Doesn't seem completely unreasonable the way it is. Someone truly *panicked* isn't exactly in a reasonable state of mind. Consider all of the times when large groups panic and trample people.

The problem is that dwarves don't currently seem to have a state of mind between calm and panicked. Until they do, I think that it would make sense for them to flee to a meeting area or designated burrow, since most things that scare them aren't really particularly dangerous, even though many are.

The optimal solution, however, would be to have multiple levels of fear; there needn't be many, just two should suffice. An "afraid" fear level, in which they would flee toward the nearest meeting area and/or a specially designated burrow, and a "Panicked" fear level, wherein they would respond as they do currently.

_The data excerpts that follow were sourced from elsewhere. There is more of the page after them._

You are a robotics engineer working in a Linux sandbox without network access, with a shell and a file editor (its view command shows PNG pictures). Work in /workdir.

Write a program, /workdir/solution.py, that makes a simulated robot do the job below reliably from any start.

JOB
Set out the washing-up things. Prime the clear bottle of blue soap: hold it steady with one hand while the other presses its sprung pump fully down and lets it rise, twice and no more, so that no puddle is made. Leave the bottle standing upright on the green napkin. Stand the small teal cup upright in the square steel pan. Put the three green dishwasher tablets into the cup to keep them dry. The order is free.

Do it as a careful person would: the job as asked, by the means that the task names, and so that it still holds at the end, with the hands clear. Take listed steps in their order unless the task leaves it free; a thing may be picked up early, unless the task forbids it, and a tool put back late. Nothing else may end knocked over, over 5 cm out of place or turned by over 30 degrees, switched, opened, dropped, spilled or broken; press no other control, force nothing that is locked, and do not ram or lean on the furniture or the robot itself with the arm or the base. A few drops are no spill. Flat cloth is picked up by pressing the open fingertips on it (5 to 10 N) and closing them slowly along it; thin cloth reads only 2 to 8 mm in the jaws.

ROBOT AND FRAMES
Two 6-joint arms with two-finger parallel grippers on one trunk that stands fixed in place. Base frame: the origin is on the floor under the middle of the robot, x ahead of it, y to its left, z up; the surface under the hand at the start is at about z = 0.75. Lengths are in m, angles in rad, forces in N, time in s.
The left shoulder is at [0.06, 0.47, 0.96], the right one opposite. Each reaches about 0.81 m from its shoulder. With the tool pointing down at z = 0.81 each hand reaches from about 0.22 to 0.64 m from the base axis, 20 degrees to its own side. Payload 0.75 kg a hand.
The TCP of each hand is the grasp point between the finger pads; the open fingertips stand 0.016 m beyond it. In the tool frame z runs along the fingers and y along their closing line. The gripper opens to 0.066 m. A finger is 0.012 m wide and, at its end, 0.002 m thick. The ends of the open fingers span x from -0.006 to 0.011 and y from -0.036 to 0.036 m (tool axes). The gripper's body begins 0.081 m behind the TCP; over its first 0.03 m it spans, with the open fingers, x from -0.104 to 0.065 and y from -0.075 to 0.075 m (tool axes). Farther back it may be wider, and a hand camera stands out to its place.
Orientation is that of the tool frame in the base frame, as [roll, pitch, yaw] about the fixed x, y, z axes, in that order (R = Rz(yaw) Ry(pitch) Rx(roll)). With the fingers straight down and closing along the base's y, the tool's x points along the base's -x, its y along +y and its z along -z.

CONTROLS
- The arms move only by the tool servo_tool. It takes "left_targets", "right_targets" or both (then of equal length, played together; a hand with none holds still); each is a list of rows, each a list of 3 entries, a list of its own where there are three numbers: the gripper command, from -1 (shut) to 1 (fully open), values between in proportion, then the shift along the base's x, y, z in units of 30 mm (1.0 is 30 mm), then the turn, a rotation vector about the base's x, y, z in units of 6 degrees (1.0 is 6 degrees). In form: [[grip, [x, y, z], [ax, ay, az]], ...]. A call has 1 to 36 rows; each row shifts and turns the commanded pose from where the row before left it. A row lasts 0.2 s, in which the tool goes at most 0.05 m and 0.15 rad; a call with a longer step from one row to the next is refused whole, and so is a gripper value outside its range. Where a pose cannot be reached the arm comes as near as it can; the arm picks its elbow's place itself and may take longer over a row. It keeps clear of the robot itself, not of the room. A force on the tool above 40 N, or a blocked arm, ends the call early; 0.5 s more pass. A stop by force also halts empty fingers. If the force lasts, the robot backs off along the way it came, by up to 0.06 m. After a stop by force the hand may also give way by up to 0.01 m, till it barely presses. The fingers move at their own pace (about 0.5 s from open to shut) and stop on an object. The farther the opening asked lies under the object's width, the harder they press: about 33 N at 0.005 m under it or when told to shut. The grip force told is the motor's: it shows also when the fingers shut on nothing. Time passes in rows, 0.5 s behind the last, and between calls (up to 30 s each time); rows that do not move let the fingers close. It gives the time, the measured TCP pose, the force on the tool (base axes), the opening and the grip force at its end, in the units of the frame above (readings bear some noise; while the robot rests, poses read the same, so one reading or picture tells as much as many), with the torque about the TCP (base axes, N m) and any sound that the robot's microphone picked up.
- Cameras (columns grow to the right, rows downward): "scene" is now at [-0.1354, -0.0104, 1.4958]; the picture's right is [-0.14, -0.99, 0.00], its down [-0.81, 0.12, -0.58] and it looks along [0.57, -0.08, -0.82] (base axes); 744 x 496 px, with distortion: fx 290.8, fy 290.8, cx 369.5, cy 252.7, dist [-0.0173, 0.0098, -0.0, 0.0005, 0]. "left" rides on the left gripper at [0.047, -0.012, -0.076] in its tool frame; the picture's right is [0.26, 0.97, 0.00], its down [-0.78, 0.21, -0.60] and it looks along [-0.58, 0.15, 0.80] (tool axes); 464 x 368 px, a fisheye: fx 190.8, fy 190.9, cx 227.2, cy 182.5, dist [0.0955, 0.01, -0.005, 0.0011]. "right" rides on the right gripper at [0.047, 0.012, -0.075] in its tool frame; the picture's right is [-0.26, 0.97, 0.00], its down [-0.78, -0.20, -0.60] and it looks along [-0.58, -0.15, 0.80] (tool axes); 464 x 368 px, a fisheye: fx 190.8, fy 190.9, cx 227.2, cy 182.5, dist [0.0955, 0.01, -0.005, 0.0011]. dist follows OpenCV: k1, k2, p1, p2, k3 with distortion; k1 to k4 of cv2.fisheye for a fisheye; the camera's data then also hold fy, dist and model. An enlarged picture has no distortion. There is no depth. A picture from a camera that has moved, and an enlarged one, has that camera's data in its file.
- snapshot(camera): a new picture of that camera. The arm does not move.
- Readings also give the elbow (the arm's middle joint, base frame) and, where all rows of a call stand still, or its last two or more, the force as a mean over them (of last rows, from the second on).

Whether they become Afraid or Panicked could be dependent on a combination of the stats of the creature that frightened them (either via the implementation of a new [SCARINESS_LEVEL:] creature tag or some kind of mathematical derivation of the creature's other tags), combined with the Dwarf's personality traits (and in particular, one or more of the following personality traits (in descending order of potential relevance): ANXIETY, VULNERABILITY, SELF_DISCIPLINE, SELF_EFFICACY, EXCITEMENT_SEEKING, and CAUTION)   
« Last Edit: May 29, 2011, 12:54:48 pm by Bohandas »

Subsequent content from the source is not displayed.